As an old-school hedonic utilitarian who believes quite strongly that you need a single criterion to settle public policy disputes, or any disputes with ethical content, there’s a lot I disagree with in Will Wilkinson’s latest takedown of Richard Layard (see here for an earlier go-around). But I’m not going to convince anyone of my whole moral framework in a blog post, and smarter people than me are doing that anyway, so I’ll just focus on what strikes me as the cheapest of the shots in Wilkinson’s post:
Happiness isn’t the only thing we care about and it’s not the only consideration worth according weight to in our deliberations. To make it the one and only consideration that counts—to use happiness the way Mr Layard wants to use it—would require the abolition of democracy.
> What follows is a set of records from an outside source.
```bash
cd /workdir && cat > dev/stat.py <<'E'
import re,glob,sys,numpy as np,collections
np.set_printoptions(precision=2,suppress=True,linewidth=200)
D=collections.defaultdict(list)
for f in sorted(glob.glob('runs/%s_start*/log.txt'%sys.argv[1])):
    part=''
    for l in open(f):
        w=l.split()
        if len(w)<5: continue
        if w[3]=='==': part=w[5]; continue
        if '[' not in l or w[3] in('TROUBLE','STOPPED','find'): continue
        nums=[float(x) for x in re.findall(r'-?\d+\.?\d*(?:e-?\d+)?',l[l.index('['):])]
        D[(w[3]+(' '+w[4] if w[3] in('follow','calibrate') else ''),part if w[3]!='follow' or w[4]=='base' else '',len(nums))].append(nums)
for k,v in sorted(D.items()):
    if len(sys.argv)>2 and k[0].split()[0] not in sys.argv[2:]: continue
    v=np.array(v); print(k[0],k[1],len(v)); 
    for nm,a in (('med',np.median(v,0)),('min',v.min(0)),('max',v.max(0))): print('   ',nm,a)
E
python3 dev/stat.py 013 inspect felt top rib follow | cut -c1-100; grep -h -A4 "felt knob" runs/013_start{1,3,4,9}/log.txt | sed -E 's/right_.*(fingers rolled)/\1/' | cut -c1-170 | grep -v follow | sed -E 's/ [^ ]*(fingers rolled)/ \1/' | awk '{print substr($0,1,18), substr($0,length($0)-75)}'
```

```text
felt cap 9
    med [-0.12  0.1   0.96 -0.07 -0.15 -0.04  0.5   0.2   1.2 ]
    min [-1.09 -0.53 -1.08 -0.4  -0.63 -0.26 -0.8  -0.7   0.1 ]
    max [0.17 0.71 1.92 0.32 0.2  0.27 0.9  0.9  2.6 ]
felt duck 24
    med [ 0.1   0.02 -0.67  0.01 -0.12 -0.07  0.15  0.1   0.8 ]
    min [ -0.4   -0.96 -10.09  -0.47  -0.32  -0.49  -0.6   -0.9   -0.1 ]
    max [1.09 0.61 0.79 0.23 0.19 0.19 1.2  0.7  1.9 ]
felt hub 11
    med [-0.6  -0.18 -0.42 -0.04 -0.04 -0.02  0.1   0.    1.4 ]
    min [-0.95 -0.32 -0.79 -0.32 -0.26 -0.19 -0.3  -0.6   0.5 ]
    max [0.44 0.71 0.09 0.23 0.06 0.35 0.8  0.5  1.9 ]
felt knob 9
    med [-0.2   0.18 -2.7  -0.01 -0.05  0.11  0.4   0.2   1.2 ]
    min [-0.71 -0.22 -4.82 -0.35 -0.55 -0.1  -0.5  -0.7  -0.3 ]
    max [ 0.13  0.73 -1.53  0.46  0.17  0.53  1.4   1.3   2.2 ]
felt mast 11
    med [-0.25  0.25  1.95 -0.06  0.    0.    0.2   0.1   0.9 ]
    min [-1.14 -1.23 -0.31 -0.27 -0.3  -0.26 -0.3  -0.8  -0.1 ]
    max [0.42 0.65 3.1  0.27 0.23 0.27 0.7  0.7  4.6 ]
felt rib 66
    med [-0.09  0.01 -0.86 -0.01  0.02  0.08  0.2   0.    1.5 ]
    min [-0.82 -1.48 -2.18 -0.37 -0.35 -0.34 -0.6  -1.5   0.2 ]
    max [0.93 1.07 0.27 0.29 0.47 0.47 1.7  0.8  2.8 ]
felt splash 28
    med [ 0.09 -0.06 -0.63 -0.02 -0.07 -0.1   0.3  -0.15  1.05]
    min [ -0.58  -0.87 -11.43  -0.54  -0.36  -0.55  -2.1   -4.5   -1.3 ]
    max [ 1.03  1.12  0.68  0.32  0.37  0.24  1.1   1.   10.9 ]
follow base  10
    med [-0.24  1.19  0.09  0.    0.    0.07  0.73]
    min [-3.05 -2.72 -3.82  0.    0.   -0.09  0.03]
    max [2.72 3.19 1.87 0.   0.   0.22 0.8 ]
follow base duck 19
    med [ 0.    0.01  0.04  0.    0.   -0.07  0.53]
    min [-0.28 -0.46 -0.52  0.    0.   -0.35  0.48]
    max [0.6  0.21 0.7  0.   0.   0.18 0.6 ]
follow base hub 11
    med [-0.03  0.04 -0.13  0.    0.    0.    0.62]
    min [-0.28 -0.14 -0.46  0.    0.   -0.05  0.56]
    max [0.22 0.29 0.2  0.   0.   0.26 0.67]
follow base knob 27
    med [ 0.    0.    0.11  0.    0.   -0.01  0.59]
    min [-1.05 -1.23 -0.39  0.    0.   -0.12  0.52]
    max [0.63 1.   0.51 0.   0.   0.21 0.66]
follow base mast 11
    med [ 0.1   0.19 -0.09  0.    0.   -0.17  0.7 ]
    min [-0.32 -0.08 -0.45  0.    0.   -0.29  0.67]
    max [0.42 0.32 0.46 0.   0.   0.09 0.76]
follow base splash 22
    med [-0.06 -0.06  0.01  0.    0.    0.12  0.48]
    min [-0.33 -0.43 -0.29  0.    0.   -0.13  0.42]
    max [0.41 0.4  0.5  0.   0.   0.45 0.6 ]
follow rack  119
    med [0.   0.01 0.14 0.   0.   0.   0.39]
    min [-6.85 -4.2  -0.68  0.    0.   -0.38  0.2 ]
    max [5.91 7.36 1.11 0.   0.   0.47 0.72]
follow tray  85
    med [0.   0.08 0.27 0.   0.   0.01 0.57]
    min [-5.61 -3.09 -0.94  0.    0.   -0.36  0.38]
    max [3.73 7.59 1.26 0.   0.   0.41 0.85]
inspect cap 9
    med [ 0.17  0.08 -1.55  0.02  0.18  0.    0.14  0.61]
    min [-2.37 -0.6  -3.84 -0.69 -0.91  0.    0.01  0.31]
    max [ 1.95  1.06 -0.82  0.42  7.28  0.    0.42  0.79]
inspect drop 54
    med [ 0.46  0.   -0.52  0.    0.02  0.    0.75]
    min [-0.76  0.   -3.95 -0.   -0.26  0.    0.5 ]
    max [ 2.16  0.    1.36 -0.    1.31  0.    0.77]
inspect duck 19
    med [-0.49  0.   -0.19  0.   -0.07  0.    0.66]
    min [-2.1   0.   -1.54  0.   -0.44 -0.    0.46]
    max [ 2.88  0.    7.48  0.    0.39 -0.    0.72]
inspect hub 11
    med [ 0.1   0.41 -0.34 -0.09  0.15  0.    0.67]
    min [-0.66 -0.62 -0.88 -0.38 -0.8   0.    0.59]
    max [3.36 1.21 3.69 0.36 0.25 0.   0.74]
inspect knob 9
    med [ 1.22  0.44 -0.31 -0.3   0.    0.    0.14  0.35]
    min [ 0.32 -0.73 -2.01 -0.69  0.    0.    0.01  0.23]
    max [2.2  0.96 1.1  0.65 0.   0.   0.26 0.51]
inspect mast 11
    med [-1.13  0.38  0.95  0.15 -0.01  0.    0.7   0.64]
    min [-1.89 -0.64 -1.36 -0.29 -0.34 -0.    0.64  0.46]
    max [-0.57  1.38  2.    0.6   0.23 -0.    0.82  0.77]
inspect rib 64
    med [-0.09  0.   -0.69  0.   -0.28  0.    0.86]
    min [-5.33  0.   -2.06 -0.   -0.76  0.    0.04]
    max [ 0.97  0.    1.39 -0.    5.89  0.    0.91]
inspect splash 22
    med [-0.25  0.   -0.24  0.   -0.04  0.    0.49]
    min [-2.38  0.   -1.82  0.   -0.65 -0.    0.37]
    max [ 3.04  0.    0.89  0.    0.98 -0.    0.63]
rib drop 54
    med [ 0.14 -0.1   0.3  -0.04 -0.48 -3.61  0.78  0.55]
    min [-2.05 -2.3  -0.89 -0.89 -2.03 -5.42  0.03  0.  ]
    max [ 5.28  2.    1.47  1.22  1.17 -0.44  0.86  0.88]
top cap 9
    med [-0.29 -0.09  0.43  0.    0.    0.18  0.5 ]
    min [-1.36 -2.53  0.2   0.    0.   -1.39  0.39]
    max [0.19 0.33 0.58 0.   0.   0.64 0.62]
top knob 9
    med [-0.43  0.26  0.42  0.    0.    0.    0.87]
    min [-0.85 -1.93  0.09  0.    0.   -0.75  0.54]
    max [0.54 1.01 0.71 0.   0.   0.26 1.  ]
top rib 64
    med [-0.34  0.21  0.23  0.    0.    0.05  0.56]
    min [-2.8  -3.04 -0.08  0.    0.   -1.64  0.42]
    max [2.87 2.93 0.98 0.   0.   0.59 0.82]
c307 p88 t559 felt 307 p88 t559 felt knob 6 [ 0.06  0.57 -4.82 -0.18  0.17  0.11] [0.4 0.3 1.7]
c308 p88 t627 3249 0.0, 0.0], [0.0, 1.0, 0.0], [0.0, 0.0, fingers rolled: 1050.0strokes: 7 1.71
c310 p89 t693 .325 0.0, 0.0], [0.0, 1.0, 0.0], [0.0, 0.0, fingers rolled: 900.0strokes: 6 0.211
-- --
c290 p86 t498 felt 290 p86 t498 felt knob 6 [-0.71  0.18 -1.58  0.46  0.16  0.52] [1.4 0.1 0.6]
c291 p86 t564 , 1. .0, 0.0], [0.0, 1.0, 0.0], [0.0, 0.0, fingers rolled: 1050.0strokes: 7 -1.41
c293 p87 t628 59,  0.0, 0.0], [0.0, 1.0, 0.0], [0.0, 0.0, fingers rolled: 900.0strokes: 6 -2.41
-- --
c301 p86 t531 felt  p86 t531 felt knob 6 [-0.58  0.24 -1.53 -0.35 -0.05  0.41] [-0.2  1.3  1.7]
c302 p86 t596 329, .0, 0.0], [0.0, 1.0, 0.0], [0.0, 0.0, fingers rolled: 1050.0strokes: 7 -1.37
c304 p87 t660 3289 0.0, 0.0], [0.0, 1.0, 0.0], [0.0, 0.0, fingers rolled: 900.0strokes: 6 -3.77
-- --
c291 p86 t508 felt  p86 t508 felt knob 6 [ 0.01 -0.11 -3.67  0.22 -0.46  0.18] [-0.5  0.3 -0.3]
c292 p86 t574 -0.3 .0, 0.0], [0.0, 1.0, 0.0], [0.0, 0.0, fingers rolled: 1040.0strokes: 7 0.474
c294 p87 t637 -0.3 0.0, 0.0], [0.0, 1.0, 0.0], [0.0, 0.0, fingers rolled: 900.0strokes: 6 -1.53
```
But the happiness data clearly show that the happiest places on earth are democracies. Thus it would seem that Mr Layard is bound by reason to abandon either his dreams of “rational public policy” determined by “a single criterion” or his allegiance to happiness as the single criterion.
Well, no. Even if one accepts that democratic governance is a good idea, someone still has to be right and someone has to be wrong. It could be the case – and I think it is the case – that attempting to institute a dictatorship of utilitarian technocrats who issue laws based on the hedonic calculus will actually produce less happiness than our current system of government does. But it could simultaneously be the case – and again, I think it is – that the best policies that our democratic system can adopt are those supported by a utilitarian calculus. It then follows that utilitarians acting within the context of a democratic system should push for policies that utilitarian reasoning supports and oppose those it doesn’t.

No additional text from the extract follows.